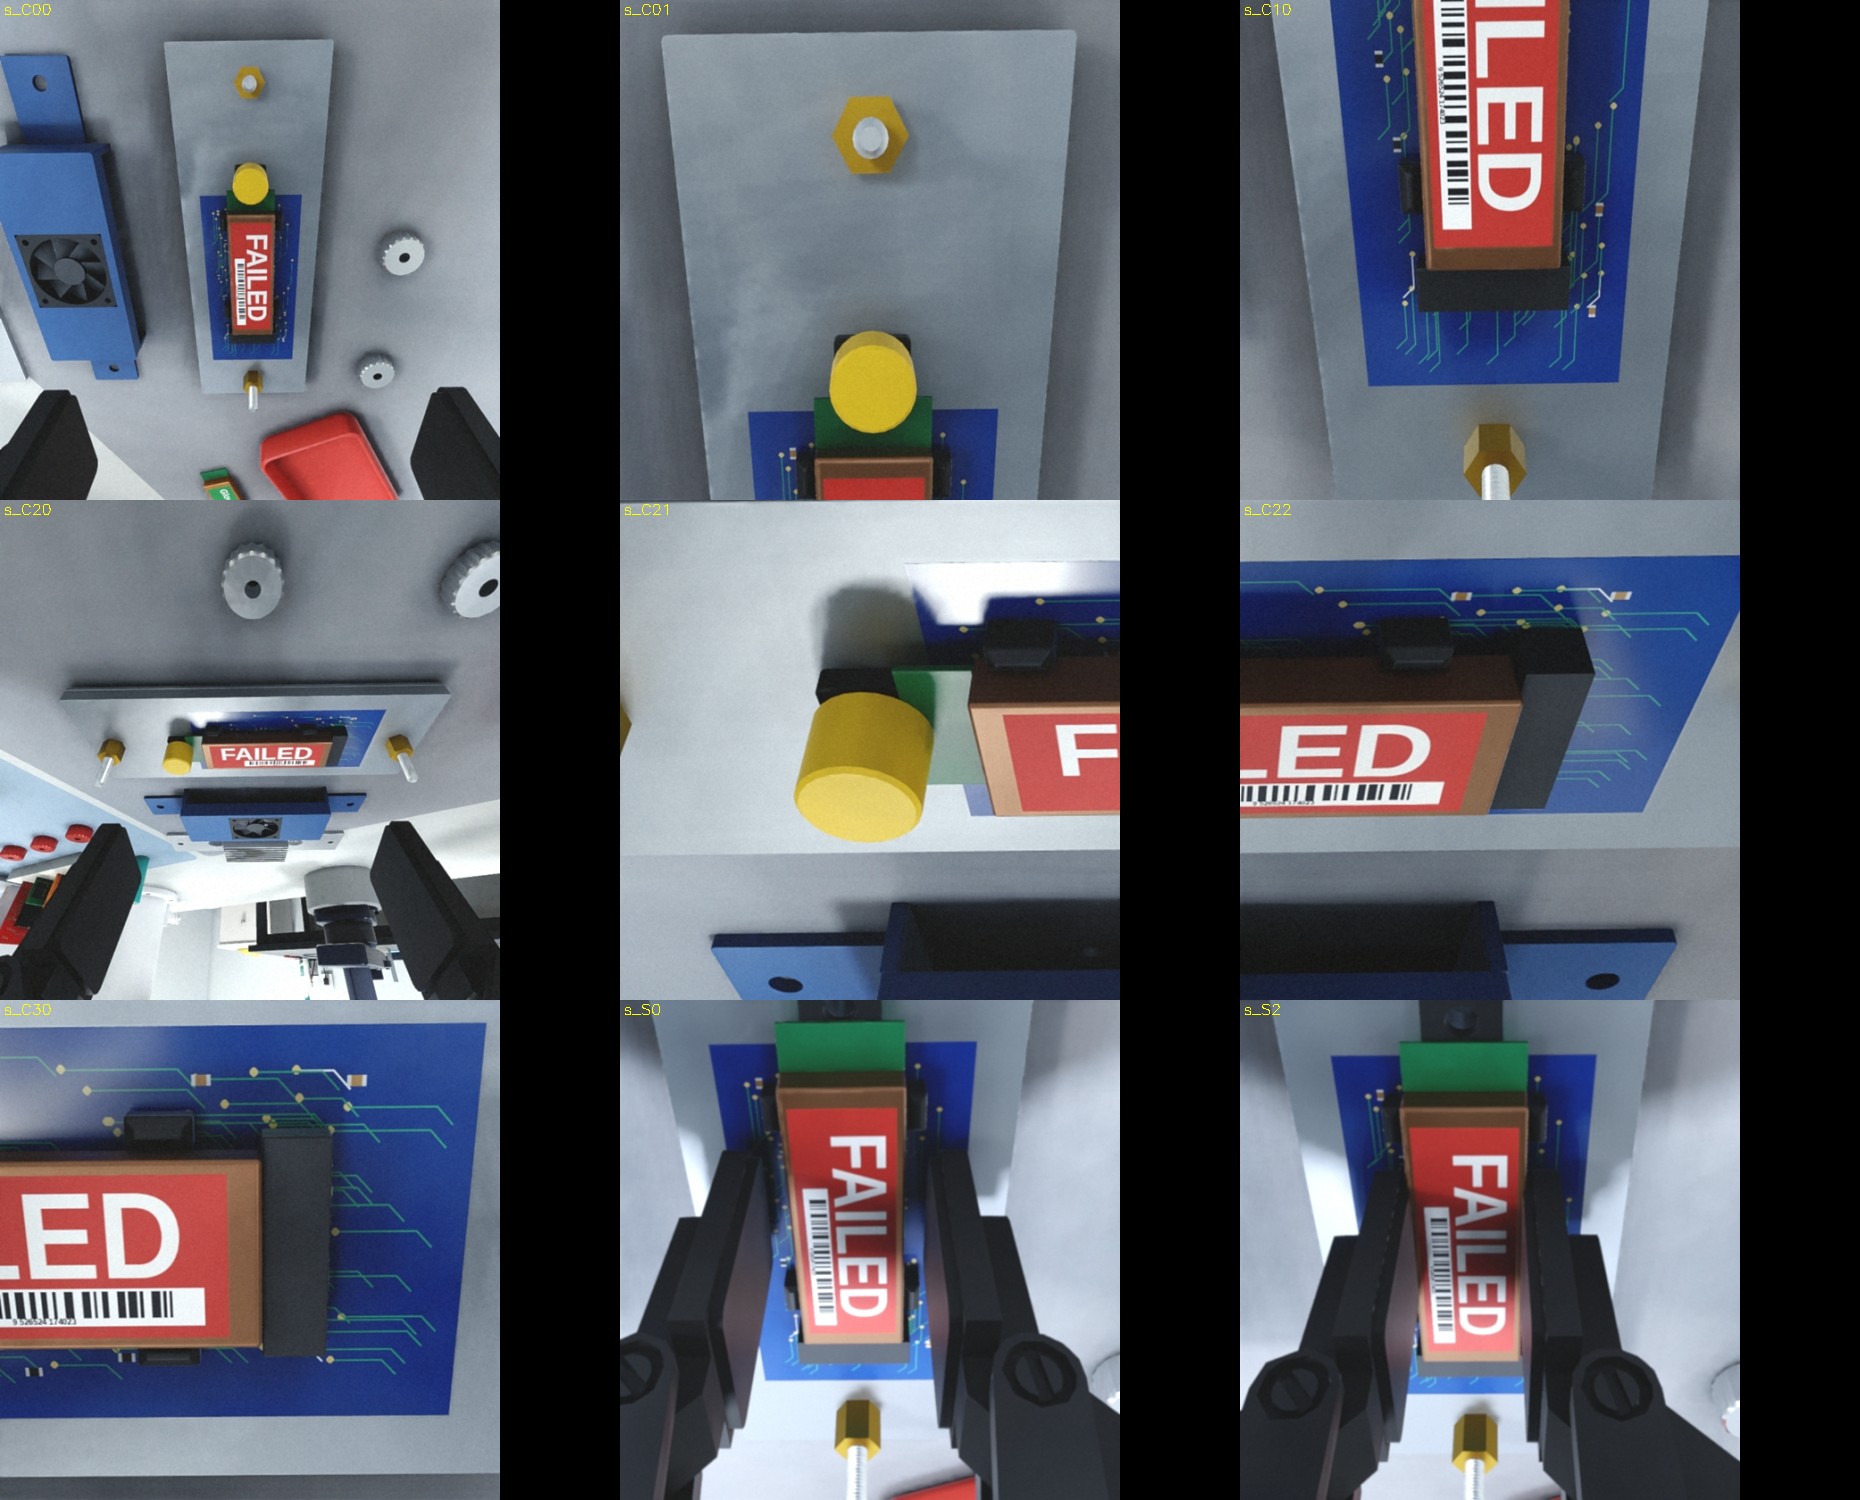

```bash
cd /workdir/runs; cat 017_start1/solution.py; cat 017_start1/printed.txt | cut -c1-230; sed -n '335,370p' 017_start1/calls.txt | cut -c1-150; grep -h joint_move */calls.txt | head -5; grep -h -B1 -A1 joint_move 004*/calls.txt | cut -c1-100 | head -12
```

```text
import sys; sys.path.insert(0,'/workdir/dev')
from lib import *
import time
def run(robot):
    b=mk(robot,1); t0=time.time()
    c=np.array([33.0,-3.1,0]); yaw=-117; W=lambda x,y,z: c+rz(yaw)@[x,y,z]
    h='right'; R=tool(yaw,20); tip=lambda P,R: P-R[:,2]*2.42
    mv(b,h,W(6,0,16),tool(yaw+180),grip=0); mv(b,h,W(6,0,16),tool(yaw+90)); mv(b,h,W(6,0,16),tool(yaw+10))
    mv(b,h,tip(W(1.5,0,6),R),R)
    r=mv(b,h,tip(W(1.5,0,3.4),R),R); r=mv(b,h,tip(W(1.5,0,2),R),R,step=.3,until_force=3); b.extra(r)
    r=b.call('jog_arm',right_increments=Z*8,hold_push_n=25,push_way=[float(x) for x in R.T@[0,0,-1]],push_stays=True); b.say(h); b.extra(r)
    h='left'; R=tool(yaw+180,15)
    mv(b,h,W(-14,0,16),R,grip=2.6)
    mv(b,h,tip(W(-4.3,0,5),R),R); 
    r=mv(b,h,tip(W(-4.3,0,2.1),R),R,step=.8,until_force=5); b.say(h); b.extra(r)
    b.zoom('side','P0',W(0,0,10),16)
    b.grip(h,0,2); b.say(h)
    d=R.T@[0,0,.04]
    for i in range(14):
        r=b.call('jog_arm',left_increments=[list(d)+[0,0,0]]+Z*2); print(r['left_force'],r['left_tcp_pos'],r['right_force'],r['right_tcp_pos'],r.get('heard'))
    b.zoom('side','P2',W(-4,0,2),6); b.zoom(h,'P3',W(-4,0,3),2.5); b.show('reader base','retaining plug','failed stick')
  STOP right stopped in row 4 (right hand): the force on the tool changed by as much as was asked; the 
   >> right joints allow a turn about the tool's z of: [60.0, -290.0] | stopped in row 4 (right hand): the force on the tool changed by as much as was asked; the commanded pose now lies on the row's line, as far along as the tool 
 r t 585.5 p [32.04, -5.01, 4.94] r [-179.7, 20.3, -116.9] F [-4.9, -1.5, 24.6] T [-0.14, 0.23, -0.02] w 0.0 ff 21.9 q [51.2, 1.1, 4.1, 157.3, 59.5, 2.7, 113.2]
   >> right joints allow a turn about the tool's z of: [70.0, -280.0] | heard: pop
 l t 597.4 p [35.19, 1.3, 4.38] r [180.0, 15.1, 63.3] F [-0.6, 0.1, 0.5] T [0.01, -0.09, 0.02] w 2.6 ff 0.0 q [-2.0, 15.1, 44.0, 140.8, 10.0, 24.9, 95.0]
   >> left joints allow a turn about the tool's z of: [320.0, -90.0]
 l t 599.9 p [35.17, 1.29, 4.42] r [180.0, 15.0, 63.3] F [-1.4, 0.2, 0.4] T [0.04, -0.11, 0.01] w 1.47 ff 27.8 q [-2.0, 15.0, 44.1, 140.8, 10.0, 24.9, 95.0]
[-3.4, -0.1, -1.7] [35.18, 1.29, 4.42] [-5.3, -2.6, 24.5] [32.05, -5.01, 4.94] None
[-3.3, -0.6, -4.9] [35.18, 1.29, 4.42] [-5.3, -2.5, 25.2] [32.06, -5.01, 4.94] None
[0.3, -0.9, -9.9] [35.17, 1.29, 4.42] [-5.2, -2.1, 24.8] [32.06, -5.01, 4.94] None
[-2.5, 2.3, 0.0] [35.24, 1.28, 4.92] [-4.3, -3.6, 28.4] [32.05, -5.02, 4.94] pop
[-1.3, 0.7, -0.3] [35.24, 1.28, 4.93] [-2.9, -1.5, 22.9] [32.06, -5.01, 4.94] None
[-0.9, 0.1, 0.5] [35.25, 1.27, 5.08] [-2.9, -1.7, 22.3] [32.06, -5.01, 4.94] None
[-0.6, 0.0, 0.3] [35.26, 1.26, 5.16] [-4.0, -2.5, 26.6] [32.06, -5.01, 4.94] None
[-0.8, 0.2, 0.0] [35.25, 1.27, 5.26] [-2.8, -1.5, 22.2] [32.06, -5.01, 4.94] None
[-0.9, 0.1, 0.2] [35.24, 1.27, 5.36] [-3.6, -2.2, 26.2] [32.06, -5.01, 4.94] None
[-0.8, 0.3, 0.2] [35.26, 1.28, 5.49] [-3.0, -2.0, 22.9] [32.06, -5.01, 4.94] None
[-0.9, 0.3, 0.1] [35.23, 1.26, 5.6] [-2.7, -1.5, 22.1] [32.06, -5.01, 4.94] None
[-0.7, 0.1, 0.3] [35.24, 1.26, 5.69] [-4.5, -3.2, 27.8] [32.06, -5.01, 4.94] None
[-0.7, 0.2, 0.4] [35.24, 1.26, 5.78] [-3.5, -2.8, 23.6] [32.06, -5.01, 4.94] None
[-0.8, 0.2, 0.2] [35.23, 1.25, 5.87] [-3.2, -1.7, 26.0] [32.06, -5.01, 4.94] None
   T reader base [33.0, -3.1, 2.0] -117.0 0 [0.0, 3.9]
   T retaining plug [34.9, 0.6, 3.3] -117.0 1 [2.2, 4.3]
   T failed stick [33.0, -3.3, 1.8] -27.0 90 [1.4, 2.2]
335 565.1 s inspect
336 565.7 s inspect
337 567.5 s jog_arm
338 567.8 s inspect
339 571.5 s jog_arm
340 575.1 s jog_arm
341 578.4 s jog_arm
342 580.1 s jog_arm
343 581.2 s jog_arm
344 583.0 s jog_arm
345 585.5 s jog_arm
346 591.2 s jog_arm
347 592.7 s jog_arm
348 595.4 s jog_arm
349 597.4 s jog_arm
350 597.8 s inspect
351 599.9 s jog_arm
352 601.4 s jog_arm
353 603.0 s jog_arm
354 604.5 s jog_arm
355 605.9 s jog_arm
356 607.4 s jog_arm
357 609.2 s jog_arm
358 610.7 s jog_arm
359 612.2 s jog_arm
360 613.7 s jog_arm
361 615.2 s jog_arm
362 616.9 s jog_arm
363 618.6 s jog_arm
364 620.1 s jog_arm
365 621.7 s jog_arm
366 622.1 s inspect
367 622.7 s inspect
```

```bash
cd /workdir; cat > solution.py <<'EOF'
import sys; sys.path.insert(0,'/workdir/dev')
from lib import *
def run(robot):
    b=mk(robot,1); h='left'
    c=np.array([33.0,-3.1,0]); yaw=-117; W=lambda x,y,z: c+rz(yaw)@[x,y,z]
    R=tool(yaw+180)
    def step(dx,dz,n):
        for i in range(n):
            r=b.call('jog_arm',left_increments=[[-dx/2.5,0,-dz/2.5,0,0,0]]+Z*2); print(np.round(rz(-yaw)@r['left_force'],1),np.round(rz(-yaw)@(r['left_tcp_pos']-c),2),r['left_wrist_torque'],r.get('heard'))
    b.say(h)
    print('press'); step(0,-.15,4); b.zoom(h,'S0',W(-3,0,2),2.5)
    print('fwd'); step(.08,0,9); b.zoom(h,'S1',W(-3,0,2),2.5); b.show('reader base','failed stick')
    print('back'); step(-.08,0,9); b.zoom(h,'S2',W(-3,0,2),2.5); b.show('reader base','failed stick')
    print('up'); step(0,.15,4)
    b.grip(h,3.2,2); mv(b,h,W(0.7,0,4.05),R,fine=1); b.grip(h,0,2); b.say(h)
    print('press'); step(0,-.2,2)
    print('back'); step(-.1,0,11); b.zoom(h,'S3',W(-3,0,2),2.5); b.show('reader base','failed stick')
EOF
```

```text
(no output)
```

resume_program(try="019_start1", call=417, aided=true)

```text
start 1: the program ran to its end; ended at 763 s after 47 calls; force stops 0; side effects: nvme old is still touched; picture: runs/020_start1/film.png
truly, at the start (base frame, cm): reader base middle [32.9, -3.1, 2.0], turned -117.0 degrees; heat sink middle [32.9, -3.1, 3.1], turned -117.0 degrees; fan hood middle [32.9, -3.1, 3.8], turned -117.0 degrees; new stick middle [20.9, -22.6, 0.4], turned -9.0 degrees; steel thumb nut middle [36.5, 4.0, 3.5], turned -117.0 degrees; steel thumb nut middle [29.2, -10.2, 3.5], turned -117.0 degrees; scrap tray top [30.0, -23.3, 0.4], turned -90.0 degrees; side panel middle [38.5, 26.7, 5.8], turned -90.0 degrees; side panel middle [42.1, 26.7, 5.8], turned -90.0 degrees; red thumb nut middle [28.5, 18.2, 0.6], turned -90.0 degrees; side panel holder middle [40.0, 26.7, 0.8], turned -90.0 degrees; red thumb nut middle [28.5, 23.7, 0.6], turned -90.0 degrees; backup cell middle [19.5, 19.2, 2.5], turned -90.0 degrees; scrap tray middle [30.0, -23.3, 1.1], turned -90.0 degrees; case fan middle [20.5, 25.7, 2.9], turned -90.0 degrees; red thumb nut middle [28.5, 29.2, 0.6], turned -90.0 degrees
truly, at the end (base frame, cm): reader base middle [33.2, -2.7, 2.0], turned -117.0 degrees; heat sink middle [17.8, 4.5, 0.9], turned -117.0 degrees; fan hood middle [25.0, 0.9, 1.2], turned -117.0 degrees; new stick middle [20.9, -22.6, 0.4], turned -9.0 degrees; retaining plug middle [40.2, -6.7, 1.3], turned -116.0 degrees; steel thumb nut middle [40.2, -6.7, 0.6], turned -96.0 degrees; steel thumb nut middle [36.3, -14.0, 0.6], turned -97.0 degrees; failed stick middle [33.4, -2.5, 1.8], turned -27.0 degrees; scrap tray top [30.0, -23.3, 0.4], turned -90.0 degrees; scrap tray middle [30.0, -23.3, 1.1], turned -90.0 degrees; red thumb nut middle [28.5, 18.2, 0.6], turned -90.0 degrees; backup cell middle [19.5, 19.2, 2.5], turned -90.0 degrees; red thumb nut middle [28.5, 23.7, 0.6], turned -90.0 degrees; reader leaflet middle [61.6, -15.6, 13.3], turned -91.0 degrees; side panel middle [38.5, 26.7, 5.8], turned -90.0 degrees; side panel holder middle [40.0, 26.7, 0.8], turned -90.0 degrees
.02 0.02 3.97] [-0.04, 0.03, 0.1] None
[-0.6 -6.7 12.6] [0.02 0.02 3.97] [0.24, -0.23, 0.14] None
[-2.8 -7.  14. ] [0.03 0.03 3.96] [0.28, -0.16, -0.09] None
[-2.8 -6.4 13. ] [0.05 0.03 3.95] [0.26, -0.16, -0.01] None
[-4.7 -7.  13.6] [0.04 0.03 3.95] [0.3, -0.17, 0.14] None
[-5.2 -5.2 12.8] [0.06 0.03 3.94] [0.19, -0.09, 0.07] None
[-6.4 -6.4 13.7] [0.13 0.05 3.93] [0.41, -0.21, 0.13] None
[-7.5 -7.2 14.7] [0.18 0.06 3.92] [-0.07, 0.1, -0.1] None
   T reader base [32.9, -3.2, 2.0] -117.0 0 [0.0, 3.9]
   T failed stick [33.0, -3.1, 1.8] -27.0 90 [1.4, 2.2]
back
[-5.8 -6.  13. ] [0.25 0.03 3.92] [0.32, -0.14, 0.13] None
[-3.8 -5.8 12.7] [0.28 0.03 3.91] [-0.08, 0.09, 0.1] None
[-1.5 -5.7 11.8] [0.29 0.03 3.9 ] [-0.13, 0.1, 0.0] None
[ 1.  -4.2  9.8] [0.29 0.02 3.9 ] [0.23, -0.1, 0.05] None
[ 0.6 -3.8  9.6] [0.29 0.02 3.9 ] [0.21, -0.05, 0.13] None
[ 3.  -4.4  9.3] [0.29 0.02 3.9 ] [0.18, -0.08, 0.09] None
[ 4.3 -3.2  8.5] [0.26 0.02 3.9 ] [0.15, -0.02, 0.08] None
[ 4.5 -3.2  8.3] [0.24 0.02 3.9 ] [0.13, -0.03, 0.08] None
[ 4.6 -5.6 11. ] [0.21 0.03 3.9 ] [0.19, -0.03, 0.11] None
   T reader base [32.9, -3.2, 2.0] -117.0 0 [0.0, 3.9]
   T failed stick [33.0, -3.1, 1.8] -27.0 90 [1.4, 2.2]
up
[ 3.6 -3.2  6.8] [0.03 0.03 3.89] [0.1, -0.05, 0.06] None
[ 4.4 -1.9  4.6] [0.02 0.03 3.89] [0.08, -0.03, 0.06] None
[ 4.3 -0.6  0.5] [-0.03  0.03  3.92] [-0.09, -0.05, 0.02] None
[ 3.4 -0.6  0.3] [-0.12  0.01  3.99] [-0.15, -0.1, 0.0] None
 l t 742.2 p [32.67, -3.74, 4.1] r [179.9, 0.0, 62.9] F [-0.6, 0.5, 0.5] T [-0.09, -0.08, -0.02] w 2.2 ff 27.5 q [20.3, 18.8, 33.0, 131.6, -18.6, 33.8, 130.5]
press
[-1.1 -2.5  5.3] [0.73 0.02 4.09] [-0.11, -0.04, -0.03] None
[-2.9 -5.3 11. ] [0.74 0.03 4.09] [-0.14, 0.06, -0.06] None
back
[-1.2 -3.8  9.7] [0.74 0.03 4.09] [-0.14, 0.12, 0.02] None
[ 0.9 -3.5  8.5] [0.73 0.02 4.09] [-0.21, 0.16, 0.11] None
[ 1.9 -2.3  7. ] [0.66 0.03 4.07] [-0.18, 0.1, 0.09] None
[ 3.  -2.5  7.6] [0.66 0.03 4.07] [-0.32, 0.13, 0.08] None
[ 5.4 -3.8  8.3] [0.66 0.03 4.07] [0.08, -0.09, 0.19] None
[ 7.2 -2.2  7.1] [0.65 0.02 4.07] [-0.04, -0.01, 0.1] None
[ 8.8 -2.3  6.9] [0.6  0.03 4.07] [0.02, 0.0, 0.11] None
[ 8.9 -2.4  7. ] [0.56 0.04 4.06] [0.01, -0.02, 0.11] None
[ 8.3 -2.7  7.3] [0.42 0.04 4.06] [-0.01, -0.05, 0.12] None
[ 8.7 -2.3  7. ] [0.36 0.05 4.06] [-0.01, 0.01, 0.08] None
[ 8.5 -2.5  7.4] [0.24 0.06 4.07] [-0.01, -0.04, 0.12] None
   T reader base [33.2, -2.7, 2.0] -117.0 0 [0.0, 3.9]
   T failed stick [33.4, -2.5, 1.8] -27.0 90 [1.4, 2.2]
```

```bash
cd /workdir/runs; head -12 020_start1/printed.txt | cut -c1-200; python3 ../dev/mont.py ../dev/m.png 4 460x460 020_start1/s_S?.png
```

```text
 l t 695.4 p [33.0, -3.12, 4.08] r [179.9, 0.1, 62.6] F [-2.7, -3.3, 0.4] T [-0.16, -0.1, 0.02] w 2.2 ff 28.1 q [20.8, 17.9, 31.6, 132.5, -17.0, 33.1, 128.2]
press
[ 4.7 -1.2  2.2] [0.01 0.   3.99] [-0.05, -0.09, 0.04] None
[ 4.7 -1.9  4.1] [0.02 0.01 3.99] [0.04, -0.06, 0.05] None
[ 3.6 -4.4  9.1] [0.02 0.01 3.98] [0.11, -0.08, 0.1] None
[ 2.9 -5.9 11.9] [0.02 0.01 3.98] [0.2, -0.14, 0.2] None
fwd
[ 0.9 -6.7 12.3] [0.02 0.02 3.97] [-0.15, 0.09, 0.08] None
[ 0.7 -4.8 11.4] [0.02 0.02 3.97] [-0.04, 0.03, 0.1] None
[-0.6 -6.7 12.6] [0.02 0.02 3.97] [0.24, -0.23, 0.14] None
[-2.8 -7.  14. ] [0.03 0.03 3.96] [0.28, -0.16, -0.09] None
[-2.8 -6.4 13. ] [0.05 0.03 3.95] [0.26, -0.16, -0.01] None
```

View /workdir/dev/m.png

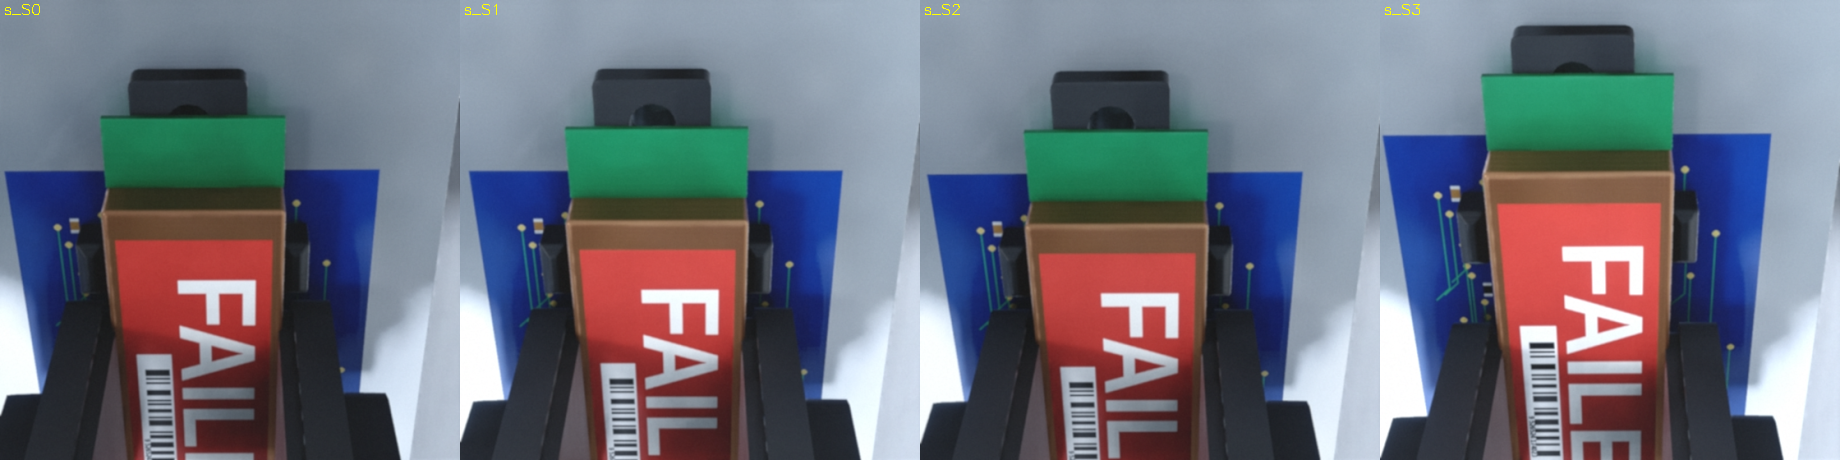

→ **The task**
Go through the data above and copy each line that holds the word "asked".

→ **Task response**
  STOP right stopped in row 4 (right hand): the force on the tool changed by as much as was asked; the 
   >> right joints allow a turn about the tool's z of: [60.0, -290.0] | stopped in row 4 (right hand): the force on the tool changed by as much as was asked; the commanded pose now lies on the row's line, as far along as the tool 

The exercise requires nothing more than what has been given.